Single by Connie Smith

from the album I Got a Lot of Hurtin' Done Today/I've Got My Baby On My Mind
- B-side: "Back in the Country"
- Released: February 1975
- Recorded: September 1974
- Studio: Columbia Recording Studio
- Genre: Country; Countrypolitan;
- Length: 2:39
- Label: Columbia
- Songwriter(s): Sanger D. Shafer
- Producer(s): Ray Baker

Connie Smith singles chronology
| "I've Got My Baby on My Mind" (1974) | "I Got a Lot of Hurtin' Done Today" (1975) | "Why Don't You Love Me" (1975) |

= I Got a Lot of Hurtin' Done Today =

"I Got a Lot of Hurtin' Done Today" is a song written by Sanger D. Shafer that was originally recorded by American country music singer Connie Smith. It was released as a single via Columbia Records and became a top 30 hit single on the American country chart in 1975. It was also released on Smith's 1975 album I Got a Lot of Hurtin' Done Today/I've Got My Baby On My Mind.

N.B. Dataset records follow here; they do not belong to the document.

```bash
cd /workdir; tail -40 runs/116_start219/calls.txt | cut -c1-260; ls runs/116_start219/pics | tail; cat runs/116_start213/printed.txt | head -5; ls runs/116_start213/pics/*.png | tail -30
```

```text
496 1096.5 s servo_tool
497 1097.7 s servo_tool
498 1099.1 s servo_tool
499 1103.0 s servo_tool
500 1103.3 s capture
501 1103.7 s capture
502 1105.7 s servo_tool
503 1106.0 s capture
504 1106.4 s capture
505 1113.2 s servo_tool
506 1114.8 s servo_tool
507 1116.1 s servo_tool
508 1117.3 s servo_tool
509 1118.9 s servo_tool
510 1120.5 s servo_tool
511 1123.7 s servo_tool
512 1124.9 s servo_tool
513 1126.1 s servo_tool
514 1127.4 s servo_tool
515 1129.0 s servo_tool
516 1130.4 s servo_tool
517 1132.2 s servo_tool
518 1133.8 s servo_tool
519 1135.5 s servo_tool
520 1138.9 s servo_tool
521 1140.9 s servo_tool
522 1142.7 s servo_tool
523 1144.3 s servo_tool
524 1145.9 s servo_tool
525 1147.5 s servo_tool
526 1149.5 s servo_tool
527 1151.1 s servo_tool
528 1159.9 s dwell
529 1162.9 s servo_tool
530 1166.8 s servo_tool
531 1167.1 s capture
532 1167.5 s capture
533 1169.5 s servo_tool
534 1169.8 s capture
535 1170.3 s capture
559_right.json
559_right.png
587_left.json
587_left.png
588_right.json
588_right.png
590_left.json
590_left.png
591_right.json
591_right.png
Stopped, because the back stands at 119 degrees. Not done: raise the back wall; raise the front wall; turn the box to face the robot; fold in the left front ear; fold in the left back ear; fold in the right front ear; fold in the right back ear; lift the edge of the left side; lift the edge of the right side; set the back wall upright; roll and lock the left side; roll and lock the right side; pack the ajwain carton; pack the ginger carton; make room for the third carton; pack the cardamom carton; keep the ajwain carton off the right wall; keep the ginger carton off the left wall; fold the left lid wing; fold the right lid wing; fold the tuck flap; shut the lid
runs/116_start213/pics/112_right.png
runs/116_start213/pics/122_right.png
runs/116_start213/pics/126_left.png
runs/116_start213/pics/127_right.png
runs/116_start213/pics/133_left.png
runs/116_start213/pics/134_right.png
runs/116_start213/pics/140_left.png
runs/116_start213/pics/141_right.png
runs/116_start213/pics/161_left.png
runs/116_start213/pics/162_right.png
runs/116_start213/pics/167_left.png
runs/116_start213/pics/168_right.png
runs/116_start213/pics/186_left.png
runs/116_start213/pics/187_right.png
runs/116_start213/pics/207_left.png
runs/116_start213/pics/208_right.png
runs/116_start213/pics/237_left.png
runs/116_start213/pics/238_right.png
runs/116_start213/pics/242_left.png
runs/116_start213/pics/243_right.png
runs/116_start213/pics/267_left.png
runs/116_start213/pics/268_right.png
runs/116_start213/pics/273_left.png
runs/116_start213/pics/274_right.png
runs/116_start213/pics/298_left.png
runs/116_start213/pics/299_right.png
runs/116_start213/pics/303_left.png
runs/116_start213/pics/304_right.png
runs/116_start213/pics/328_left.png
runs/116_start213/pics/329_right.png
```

==Background, content and chart performance==
After nearly a decade recording for RCA Victor, Connie Smith left and switched to Columbia Records in 1973. Under the production of Ray Baker, she recorded several singles in the mid 1970s, including "I Got a Lot of Hurtin' Done Today". The song was composed by Sanger D. Shafer. The song was recorded in 1974 at the Columbia Studio, located in Nashville, Tennessee. With Baker serving as producer, Smith cut an additional nine tracks, which would later appear on her 1975 album.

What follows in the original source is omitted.